Some voluntary alternatives to consider: encouraging bank regulators to give lenders more flexibility to lease out foreclosed homes to the current residents. Typically banks come under considerable pressure from their regulators not to engage in long term property leasing or management, as that activity is not considered a core function of banks. I believe we can avoid the larger debate of banks being property managers by giving banks greater flexibility in retaining properties with non‐performing mortgages as rentals, preferably to current residents.
In order to separate out deserving borrowers, who are trying to get back on their feet, from those simply walking away from a bad investment, Federal lending entities, such as FHA and the GSEs, should engage in aggressive recourse against delinquent borrowers who have the ability to pay, but simply choose not too. We should make every effort to turn away from becoming a society where legally incurred debts are no longer obligations to be honored but simply options to be exercised.

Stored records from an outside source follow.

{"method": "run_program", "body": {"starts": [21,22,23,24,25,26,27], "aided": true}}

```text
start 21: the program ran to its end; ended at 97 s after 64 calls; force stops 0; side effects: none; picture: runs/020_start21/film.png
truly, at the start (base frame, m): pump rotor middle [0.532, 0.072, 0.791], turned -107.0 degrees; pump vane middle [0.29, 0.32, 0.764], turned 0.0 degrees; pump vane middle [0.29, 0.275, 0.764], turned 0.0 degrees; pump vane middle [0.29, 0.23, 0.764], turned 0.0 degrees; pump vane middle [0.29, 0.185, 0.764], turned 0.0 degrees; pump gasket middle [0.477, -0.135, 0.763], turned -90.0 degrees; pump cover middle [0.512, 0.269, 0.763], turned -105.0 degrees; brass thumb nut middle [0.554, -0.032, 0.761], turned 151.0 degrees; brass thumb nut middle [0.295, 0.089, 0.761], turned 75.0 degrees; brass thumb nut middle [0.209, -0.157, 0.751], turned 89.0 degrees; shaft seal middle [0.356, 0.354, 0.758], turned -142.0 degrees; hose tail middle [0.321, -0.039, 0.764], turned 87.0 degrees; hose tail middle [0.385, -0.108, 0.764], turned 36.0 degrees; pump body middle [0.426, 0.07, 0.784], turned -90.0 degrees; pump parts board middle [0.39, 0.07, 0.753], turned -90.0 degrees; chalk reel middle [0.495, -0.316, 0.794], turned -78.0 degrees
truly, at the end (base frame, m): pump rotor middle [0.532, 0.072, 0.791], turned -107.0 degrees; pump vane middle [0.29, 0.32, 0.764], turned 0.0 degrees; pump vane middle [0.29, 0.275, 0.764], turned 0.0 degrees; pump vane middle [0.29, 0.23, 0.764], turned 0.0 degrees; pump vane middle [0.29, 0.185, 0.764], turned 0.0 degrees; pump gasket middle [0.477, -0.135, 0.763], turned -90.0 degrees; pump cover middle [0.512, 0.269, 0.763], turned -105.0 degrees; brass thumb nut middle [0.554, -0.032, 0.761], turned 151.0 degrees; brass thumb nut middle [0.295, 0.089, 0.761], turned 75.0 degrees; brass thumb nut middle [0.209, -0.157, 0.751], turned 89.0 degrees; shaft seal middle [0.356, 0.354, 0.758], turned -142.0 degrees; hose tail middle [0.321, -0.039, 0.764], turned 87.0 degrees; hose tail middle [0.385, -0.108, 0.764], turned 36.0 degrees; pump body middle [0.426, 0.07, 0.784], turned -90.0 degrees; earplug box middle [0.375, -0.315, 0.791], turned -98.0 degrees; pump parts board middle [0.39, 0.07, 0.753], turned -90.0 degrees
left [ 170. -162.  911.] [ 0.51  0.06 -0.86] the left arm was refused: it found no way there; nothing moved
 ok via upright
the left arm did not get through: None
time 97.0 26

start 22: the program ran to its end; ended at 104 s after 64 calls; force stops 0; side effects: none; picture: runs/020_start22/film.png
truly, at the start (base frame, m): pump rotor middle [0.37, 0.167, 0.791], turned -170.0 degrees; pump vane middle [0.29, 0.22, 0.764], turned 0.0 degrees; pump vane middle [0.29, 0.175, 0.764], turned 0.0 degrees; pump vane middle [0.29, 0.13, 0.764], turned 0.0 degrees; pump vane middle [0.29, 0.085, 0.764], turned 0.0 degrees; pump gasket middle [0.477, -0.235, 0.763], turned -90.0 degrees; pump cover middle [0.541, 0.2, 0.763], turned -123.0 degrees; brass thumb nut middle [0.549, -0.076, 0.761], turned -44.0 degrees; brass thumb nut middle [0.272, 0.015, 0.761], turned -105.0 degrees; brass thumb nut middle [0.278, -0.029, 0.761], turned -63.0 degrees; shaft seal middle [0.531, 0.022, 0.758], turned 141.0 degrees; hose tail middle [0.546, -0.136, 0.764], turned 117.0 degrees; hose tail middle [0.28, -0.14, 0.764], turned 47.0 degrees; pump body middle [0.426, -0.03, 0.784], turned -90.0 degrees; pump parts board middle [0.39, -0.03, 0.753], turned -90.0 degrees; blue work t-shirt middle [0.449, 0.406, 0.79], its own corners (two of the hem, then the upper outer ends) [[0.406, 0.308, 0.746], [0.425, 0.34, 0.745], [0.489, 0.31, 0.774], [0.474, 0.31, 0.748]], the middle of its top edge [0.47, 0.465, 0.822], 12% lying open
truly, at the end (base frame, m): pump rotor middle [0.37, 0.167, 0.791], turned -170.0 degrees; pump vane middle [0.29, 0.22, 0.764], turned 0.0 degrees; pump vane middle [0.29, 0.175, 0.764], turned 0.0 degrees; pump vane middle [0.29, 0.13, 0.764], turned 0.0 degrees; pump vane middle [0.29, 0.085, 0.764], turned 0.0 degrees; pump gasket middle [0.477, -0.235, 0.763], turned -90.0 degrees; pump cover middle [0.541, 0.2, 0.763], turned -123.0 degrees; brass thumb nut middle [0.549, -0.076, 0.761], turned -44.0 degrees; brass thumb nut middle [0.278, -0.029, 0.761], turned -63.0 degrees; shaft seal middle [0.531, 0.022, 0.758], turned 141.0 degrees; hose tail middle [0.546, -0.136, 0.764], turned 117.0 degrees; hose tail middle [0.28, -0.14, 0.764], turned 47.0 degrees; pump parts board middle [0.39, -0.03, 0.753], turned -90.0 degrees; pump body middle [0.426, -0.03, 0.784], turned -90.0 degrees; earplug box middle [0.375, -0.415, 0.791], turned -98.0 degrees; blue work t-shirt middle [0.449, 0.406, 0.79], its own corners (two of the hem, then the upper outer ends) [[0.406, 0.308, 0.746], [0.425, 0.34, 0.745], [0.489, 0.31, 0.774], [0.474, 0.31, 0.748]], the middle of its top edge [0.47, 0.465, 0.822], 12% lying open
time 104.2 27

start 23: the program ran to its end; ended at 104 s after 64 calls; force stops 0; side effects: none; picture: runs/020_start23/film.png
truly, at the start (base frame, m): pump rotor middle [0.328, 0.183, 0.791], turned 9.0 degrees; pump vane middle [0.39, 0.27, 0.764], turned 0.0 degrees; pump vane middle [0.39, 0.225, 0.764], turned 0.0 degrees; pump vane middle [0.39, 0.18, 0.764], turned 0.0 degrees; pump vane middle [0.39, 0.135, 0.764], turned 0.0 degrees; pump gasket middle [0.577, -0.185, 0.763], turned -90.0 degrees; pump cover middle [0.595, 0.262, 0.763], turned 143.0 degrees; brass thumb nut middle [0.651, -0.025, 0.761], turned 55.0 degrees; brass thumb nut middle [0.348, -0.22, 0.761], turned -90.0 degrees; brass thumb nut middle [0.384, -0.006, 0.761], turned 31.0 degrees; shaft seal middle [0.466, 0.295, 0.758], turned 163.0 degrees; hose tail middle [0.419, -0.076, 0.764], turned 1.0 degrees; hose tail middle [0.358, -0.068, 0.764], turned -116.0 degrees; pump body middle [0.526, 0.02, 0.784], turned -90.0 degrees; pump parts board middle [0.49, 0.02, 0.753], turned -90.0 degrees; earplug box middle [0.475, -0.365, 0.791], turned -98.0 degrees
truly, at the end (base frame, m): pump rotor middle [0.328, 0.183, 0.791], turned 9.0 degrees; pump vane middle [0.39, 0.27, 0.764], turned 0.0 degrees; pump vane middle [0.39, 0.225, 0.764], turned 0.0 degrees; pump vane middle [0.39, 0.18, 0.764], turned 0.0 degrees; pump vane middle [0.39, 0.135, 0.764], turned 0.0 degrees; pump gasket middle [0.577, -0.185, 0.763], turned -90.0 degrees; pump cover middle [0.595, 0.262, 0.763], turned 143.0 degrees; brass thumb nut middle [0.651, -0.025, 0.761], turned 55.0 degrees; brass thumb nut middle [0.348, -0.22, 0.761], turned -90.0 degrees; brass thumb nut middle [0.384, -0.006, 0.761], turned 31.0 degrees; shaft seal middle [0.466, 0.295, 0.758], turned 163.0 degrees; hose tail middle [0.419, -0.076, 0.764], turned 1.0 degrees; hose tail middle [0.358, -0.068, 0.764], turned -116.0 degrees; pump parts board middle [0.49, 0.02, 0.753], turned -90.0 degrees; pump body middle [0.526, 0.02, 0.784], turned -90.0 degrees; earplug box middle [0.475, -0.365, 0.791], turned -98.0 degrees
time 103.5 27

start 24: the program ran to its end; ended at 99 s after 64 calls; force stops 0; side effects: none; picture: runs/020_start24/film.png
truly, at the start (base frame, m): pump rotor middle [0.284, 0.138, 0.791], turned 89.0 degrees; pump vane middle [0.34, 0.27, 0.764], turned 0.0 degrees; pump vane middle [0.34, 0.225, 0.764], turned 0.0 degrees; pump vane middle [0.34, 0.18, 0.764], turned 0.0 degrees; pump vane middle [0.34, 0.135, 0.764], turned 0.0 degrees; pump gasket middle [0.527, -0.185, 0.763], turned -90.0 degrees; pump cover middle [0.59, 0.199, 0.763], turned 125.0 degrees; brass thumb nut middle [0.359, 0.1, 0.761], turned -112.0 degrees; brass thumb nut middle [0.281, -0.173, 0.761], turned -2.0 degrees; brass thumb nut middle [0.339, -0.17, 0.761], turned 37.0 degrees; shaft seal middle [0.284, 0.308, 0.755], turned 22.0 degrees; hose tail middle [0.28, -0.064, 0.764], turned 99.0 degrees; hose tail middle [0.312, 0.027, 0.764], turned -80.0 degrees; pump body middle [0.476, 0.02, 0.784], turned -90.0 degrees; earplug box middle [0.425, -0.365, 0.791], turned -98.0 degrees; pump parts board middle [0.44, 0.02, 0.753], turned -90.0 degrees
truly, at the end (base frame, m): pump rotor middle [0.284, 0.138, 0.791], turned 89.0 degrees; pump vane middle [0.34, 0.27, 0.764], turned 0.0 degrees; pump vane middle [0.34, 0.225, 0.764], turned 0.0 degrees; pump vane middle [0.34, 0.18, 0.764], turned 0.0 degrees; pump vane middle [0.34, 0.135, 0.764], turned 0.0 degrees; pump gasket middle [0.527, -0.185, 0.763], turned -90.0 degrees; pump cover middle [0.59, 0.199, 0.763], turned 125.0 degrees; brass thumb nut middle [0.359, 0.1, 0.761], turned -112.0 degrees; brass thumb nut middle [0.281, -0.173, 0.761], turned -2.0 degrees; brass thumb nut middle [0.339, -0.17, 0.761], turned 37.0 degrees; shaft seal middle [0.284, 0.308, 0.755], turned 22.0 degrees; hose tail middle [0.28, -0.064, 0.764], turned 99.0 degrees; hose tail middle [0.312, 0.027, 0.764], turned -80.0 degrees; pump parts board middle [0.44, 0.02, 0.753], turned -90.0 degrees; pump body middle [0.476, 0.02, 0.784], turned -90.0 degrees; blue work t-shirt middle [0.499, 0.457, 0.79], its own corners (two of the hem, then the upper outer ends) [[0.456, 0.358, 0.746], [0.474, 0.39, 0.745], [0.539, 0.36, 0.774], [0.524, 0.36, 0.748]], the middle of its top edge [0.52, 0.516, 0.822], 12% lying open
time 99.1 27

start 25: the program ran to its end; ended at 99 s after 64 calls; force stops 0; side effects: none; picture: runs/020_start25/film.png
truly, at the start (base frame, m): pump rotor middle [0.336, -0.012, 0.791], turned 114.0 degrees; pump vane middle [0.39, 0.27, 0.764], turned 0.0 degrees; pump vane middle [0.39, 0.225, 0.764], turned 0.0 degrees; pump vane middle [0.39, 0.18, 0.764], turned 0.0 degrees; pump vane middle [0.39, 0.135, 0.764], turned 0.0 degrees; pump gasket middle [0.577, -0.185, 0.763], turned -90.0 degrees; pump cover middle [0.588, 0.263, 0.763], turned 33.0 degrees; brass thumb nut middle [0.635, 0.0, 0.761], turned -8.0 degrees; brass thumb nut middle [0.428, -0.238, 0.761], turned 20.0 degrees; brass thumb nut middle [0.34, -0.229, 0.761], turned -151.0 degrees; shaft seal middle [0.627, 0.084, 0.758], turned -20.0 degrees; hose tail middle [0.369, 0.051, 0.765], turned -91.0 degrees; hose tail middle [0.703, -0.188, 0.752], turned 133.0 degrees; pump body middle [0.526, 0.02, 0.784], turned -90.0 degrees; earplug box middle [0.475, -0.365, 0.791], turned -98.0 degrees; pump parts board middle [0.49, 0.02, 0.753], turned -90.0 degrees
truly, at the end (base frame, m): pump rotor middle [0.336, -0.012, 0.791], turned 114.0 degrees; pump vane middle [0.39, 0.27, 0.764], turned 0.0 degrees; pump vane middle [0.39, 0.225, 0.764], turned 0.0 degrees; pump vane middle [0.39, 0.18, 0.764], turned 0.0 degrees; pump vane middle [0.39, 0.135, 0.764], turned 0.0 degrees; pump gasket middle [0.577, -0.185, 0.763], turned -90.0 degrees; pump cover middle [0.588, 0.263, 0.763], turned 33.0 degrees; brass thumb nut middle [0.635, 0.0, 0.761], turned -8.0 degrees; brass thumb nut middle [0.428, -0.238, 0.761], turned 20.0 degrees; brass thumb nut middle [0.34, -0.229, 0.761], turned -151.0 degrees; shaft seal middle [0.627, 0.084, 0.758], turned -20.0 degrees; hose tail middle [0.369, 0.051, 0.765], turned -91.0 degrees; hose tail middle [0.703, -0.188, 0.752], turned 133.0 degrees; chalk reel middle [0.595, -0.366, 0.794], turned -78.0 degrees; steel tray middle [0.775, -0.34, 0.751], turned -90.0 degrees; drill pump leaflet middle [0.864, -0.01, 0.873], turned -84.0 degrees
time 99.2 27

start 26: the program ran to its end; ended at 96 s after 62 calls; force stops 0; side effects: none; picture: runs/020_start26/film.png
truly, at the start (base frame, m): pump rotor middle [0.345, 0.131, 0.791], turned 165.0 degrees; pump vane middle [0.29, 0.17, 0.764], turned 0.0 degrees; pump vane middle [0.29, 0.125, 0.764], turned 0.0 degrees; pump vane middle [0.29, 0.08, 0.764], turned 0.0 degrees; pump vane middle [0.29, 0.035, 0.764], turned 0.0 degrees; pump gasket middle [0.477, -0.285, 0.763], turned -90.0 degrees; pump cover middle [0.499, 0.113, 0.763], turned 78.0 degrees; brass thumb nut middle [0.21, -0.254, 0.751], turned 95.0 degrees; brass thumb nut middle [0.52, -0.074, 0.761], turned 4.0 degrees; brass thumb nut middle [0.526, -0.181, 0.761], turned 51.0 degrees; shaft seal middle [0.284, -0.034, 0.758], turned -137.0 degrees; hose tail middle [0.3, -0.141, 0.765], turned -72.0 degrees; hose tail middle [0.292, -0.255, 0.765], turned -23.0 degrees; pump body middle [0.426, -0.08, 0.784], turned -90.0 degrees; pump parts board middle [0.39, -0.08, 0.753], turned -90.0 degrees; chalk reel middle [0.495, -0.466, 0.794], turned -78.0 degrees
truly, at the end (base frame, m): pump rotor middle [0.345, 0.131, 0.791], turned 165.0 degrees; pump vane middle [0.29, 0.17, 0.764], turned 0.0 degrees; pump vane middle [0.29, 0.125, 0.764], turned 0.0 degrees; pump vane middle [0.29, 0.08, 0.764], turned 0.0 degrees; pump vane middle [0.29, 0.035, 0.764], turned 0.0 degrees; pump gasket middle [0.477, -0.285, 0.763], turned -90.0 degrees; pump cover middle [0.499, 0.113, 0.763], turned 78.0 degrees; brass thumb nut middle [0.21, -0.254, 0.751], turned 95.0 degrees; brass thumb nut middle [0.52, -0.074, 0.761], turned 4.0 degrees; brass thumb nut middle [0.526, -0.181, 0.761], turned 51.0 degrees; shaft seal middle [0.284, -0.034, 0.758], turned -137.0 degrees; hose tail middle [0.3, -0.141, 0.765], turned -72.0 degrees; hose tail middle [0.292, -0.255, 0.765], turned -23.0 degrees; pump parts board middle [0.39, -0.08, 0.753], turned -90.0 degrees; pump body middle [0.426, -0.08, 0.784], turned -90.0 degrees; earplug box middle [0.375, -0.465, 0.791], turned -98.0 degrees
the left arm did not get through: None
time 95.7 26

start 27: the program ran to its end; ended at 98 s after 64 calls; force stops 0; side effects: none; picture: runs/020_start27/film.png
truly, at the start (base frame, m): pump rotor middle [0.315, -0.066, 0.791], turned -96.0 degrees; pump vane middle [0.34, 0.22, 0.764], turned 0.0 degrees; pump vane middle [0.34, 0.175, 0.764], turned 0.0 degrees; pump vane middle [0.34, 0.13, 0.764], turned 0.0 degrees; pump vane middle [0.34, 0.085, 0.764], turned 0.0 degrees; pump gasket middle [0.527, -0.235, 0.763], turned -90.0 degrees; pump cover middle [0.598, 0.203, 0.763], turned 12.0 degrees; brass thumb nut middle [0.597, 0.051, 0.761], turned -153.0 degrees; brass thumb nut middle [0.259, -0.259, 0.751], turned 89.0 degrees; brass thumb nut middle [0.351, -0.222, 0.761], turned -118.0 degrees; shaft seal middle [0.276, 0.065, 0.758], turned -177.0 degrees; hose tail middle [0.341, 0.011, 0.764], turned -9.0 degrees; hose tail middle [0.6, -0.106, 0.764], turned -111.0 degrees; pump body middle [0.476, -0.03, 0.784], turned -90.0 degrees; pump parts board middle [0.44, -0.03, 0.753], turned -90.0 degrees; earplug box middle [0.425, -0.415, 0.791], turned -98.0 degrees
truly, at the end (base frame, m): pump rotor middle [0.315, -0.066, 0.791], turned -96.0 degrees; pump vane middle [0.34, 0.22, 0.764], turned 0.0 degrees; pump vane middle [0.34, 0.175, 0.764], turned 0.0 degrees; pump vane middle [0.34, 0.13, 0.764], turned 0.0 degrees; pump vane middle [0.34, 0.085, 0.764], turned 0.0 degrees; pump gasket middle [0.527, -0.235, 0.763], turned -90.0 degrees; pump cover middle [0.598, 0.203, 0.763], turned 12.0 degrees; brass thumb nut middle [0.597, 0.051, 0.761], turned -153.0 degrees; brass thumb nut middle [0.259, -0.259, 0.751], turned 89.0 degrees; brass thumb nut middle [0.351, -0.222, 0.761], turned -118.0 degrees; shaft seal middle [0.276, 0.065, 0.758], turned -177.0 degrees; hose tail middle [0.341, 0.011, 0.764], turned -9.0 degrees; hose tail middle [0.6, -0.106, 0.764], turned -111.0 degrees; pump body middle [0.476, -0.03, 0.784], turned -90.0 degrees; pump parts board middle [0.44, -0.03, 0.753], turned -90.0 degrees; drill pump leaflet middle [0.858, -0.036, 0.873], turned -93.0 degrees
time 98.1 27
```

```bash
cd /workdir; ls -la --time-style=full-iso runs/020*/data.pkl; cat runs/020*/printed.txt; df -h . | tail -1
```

In concluding my testimony, I again wish to strongly state: the current foreclosure relief efforts have largely been unsuccessful because they have misidentified the underlying causes of mortgage default. It is not exploding ARMs or predatory lending that drives the current wave of foreclosures, but negative equity driven by house prices declines coupled with adverse income shocks that are the main driver of defaults on primary residences. Defaults on speculative properties continue to represent a large share of foreclosures. Accordingly for any plan to be successful it must address both negative equity and reductions in earnings. Cramdown fails on both accounts. I thank you for your attention and welcome your questions.
Foote, Gerardi, Goette and Willen (2009) “Reducing Foreclosures: No Easy Answers,” National Bureau of Economic Research working paper 15063.
Cordell, L., K. Dynan, A. Lehnert, N. Liang, and E. Mauskopf (2008). The Incentives of Mortgage Servicers: Myths and Realities. Finance and Economics Discussion Series, Federal Reserve Board 46.
Foote, C., K. Gerardi, L. Goette, and P. S. Willen (2008). Just the facts: An initial analysis of subprime’s role in the housing crisis. Journal of Housing Economics 17 (4).
Foote, C., K. Gerardi, and P. Willen (2008). Negative equity and foreclosure: Theory and evidence. Journal of Urban Economics 6 (2), 234–245.